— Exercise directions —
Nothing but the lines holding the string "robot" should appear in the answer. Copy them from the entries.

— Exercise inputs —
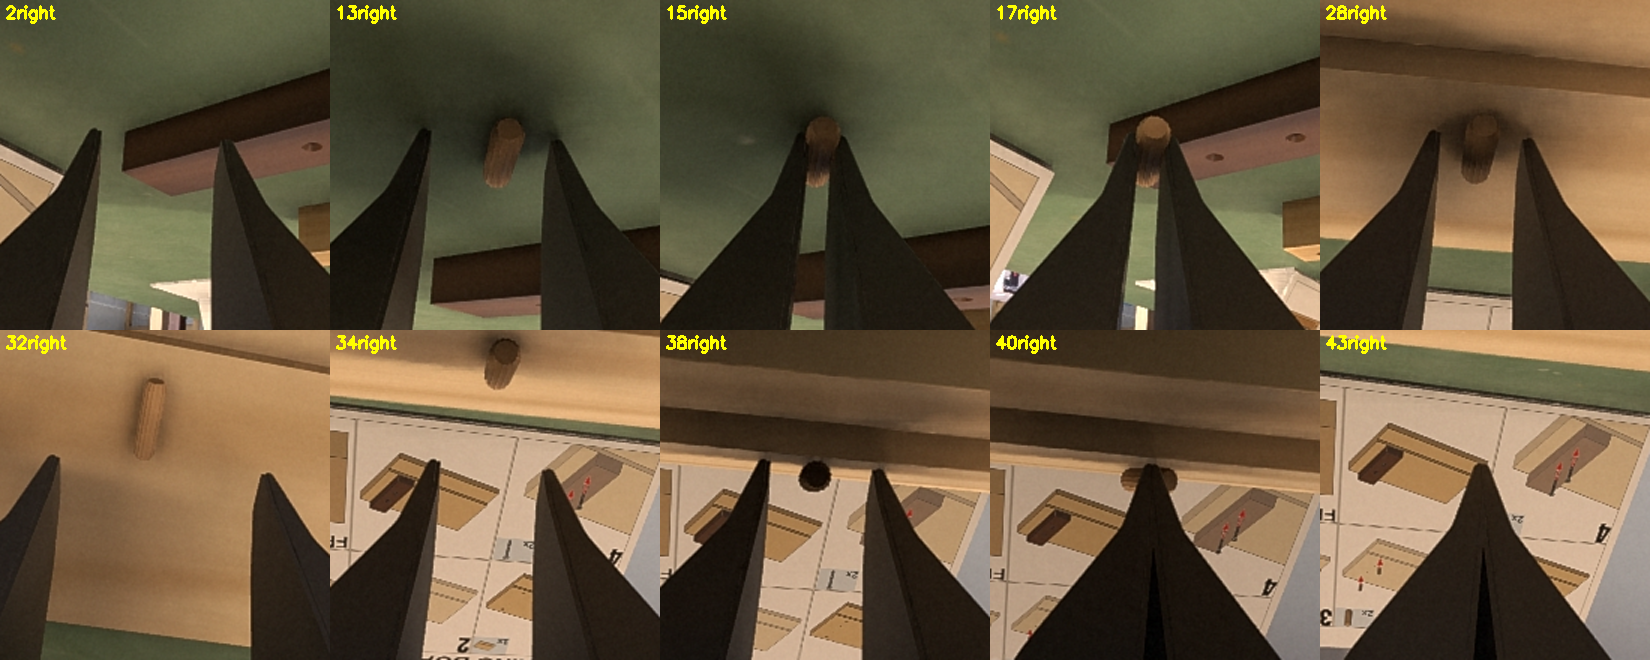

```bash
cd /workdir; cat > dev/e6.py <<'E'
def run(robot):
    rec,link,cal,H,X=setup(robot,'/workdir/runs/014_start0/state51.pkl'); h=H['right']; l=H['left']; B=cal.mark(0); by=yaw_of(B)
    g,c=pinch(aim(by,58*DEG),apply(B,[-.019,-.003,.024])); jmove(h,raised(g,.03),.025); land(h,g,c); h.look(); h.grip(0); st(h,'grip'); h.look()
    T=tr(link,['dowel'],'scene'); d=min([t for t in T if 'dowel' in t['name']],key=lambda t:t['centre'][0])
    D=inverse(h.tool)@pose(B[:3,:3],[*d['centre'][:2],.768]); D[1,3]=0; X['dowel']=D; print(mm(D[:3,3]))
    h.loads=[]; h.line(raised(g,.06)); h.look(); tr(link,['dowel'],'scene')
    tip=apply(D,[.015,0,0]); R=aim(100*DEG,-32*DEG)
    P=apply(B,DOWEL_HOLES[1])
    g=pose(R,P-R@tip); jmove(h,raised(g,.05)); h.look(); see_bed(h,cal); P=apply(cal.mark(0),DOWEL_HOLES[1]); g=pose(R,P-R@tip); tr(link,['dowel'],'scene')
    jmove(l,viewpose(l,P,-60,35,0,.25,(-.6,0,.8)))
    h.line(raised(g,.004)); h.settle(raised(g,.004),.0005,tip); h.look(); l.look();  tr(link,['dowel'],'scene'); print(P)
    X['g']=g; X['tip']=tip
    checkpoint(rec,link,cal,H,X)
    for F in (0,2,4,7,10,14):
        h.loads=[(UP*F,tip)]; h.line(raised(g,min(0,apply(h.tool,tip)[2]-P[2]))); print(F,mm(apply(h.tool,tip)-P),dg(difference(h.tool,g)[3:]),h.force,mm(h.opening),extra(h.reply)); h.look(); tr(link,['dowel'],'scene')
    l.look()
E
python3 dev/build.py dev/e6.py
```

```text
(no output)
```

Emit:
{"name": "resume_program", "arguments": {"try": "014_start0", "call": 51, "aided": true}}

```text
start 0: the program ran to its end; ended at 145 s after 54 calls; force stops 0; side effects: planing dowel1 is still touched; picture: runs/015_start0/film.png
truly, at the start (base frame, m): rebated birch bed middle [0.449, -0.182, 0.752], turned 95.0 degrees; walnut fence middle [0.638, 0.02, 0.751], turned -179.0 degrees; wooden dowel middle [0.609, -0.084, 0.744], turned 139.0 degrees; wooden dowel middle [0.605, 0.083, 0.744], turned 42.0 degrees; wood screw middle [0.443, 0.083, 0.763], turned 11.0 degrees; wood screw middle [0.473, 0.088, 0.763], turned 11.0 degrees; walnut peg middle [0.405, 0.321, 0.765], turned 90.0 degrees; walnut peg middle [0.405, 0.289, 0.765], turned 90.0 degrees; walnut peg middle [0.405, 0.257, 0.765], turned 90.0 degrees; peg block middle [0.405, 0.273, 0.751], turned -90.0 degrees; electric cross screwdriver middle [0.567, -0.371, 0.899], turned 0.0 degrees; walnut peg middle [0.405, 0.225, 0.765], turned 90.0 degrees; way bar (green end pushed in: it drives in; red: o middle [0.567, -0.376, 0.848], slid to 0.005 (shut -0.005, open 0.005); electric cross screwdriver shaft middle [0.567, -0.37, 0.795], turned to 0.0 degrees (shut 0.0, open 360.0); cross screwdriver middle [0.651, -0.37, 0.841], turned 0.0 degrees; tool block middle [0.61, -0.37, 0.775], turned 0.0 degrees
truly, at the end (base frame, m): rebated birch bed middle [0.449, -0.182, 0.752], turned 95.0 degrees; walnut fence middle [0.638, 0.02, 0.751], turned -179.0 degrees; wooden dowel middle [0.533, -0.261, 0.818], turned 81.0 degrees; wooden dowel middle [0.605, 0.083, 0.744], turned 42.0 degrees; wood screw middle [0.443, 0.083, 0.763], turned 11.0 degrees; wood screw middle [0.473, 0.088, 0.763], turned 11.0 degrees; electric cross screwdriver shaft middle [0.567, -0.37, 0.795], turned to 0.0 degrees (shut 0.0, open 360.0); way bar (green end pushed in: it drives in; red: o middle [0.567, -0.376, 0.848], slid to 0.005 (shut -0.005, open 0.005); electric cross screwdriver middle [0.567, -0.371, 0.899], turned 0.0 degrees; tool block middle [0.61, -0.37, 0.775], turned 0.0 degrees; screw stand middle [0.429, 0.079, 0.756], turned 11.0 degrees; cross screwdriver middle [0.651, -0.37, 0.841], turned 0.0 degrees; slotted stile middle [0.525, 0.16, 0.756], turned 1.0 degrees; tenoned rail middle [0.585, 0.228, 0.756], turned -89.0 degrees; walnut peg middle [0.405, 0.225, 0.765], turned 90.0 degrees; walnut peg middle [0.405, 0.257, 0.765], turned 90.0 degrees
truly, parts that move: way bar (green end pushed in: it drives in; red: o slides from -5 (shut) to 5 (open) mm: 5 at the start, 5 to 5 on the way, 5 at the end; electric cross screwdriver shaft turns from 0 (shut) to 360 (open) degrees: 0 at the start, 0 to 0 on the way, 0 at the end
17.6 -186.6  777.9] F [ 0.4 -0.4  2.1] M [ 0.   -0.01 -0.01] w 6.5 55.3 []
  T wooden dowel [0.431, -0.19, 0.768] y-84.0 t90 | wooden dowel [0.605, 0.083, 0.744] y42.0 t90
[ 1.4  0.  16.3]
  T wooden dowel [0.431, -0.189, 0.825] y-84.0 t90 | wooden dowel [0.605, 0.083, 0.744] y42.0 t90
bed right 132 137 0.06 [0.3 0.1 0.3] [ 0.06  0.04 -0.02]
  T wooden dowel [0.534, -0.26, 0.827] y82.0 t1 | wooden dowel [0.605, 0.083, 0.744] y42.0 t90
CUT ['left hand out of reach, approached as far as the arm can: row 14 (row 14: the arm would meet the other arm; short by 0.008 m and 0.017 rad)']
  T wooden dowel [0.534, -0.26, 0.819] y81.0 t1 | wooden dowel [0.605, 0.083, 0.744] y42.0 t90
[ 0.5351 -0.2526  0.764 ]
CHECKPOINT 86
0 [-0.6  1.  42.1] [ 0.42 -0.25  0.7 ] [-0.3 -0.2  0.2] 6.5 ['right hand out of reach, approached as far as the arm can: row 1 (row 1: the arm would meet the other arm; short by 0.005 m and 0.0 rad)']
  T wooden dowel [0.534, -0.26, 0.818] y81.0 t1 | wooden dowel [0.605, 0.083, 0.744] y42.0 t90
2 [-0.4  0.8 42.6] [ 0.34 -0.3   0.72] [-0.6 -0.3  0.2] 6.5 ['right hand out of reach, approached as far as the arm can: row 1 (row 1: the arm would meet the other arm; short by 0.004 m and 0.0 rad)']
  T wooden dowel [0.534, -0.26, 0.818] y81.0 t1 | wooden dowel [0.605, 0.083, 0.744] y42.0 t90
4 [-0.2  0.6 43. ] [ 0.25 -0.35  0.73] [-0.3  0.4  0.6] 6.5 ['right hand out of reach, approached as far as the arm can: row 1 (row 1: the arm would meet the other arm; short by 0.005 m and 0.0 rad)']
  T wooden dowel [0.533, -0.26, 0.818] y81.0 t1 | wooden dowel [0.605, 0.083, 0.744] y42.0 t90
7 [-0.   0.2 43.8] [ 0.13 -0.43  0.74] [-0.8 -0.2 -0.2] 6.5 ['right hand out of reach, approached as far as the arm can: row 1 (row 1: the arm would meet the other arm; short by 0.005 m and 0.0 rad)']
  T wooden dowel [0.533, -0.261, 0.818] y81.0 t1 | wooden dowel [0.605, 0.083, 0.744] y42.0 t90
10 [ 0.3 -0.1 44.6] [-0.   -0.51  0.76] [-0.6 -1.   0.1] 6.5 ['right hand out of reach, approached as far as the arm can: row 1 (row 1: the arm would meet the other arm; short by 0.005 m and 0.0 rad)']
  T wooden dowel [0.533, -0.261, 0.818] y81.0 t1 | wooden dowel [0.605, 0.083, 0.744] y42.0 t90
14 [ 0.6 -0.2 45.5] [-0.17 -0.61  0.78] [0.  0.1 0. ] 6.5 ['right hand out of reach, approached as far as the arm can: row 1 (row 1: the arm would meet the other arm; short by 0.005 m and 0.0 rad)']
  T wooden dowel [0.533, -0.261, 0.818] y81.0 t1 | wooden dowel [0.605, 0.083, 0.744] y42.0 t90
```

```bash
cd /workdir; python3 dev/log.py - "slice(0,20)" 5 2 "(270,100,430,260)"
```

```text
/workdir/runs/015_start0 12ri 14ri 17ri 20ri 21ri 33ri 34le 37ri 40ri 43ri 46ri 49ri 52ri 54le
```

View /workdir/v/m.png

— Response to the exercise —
def run(robot):
    rec,link,cal,H,X=setup(robot,'/workdir/runs/014_start0/state51.pkl'); h=H['right']; l=H['left']; B=cal.mark(0); by=yaw_of(B)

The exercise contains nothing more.